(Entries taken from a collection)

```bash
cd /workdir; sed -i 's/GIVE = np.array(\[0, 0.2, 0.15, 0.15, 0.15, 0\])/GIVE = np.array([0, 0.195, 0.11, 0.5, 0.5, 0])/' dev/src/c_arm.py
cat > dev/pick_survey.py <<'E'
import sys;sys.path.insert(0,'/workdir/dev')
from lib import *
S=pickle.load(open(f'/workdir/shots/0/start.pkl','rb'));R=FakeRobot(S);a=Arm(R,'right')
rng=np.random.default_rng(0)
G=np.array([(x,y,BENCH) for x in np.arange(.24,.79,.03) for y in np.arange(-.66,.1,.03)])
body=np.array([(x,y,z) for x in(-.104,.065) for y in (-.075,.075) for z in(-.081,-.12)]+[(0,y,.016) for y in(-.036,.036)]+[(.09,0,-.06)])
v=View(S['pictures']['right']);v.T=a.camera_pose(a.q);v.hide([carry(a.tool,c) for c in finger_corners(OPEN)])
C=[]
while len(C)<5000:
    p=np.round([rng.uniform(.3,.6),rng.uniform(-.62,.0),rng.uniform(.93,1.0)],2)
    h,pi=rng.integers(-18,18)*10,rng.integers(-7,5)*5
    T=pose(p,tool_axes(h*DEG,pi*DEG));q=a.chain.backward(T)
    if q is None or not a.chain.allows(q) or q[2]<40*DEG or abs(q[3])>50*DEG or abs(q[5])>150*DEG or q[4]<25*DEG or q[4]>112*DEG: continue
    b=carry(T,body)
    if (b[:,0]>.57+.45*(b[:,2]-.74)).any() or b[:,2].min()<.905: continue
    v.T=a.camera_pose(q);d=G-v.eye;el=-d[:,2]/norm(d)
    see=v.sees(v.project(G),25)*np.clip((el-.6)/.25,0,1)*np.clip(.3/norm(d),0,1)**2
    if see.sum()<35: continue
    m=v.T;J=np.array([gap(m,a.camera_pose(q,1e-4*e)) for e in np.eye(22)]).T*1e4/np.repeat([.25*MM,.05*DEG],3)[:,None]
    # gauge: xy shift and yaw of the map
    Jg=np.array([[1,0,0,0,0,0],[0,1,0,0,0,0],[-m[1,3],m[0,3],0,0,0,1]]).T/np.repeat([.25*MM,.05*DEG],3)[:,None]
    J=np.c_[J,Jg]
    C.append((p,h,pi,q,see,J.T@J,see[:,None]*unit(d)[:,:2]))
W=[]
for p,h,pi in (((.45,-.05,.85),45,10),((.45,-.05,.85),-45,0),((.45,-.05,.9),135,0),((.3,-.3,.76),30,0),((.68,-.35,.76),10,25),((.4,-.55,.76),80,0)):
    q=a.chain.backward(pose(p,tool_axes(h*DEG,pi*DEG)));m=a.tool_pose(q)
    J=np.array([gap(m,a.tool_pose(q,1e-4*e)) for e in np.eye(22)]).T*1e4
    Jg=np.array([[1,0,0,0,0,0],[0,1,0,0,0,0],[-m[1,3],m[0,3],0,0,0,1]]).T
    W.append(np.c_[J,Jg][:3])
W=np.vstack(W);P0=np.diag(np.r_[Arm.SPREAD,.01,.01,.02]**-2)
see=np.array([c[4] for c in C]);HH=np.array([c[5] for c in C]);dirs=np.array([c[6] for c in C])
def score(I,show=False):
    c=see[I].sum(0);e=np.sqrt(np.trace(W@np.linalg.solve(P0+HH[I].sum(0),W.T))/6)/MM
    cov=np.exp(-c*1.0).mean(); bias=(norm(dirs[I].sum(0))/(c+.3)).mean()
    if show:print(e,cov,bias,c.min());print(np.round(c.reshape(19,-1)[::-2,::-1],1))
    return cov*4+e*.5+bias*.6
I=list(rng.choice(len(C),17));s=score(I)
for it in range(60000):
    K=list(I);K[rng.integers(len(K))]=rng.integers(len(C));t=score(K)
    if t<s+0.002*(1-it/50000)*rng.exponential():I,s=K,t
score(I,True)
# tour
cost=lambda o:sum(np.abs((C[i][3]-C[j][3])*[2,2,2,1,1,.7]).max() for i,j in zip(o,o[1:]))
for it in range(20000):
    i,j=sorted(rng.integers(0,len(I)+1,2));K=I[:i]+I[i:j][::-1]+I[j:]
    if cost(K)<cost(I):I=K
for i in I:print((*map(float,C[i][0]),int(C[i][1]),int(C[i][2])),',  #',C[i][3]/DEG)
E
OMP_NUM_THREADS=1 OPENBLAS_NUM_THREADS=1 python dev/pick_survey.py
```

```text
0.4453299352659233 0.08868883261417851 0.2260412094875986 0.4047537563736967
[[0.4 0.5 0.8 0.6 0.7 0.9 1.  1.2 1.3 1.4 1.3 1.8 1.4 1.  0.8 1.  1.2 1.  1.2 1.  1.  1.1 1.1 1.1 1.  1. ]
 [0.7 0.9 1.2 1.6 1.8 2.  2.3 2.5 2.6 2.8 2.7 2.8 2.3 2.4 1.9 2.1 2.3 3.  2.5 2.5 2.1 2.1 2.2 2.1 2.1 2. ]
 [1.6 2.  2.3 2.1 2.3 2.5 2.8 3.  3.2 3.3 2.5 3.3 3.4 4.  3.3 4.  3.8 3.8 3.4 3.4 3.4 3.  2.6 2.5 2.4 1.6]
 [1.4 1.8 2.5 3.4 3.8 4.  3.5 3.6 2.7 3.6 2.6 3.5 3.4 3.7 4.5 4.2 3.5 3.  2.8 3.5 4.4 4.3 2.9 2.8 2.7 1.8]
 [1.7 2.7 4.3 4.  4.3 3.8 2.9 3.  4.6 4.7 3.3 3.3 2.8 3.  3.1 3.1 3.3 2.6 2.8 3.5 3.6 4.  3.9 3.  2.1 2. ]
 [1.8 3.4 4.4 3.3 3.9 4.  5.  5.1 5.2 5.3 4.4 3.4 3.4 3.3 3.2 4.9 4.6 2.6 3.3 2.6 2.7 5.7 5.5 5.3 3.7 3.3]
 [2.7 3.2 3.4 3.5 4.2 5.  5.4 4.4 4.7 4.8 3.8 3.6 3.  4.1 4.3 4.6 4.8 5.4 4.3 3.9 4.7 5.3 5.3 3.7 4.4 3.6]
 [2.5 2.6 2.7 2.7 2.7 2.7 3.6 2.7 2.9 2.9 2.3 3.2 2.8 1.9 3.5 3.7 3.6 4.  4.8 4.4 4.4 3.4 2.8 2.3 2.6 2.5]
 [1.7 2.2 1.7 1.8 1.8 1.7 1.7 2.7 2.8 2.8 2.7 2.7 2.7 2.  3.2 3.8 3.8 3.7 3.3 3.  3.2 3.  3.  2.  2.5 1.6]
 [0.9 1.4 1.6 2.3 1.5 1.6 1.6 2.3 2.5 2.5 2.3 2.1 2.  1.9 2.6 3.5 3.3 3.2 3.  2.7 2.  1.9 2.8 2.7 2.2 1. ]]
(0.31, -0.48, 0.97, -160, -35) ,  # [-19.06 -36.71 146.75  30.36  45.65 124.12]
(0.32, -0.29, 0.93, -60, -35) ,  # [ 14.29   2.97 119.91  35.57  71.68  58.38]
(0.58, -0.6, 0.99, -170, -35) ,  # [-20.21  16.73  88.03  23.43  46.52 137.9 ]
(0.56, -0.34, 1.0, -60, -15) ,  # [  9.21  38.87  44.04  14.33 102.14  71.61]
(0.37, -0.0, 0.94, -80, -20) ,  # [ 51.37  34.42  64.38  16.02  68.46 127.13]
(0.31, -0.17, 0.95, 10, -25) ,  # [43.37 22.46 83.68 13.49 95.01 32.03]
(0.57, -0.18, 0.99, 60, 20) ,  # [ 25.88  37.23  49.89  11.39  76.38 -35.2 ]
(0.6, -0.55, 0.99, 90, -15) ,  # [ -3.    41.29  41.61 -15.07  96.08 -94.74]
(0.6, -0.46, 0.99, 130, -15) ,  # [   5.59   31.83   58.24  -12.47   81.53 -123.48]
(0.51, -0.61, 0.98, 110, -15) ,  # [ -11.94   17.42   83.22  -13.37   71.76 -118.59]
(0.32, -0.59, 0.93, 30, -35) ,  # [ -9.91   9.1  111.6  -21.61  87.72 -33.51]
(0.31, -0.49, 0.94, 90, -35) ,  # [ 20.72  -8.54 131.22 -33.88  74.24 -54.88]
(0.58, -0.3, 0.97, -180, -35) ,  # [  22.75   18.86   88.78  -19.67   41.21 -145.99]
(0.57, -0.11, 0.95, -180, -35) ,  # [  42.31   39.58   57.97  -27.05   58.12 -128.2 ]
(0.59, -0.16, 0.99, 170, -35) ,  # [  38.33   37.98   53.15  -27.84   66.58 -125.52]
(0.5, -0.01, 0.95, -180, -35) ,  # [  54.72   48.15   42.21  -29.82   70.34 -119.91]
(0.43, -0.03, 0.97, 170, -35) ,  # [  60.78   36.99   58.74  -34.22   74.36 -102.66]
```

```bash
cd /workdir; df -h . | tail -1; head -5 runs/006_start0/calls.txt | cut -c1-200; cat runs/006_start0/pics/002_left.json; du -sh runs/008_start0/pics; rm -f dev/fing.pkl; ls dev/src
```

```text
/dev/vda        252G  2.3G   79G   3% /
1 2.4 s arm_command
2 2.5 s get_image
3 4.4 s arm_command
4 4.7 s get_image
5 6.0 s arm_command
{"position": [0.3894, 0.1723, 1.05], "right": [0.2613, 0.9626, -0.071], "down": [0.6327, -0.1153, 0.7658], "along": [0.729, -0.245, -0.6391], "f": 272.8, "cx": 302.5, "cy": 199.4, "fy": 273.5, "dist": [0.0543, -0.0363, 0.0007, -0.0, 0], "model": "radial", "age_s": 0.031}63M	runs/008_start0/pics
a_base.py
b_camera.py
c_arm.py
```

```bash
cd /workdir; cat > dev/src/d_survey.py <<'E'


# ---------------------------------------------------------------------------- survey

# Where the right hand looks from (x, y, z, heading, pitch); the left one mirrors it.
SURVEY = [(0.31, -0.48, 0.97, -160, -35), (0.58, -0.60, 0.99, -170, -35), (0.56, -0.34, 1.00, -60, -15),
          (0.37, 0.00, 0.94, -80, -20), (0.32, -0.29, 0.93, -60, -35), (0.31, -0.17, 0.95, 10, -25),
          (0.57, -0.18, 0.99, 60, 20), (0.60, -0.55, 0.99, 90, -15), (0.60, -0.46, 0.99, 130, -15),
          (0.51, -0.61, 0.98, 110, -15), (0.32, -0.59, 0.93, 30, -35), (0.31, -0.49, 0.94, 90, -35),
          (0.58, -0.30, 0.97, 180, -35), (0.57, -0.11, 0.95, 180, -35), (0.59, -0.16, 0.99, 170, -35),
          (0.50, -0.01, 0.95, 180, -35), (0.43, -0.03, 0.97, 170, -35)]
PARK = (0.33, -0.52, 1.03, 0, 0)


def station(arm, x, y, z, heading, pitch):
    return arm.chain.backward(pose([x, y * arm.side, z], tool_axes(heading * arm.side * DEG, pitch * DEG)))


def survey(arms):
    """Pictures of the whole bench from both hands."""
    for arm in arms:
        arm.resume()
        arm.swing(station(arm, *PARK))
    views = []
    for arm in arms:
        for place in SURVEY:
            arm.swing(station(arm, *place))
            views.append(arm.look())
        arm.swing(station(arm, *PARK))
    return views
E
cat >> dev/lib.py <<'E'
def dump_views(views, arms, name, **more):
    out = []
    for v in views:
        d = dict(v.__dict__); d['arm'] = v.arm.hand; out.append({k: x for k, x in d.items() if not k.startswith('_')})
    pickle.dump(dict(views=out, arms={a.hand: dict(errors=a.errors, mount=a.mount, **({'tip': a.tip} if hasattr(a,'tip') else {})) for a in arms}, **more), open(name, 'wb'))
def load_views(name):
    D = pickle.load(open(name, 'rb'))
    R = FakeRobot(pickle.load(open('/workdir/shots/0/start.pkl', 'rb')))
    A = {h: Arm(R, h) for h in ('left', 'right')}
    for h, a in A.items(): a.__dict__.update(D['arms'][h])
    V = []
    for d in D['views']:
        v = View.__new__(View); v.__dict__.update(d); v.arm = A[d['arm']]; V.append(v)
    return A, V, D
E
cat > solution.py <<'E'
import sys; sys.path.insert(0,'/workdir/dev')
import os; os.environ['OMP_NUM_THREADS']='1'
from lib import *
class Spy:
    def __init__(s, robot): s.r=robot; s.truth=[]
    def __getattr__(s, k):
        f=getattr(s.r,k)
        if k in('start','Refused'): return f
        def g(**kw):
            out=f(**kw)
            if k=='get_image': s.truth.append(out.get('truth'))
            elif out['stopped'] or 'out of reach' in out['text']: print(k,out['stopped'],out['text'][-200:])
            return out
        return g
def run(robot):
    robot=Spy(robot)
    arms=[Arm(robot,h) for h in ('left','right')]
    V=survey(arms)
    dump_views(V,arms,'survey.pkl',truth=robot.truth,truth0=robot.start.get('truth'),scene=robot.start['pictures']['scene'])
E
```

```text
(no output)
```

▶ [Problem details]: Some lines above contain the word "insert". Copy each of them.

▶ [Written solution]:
import sys;sys.path.insert(0,'/workdir/dev')
import sys; sys.path.insert(0,'/workdir/dev')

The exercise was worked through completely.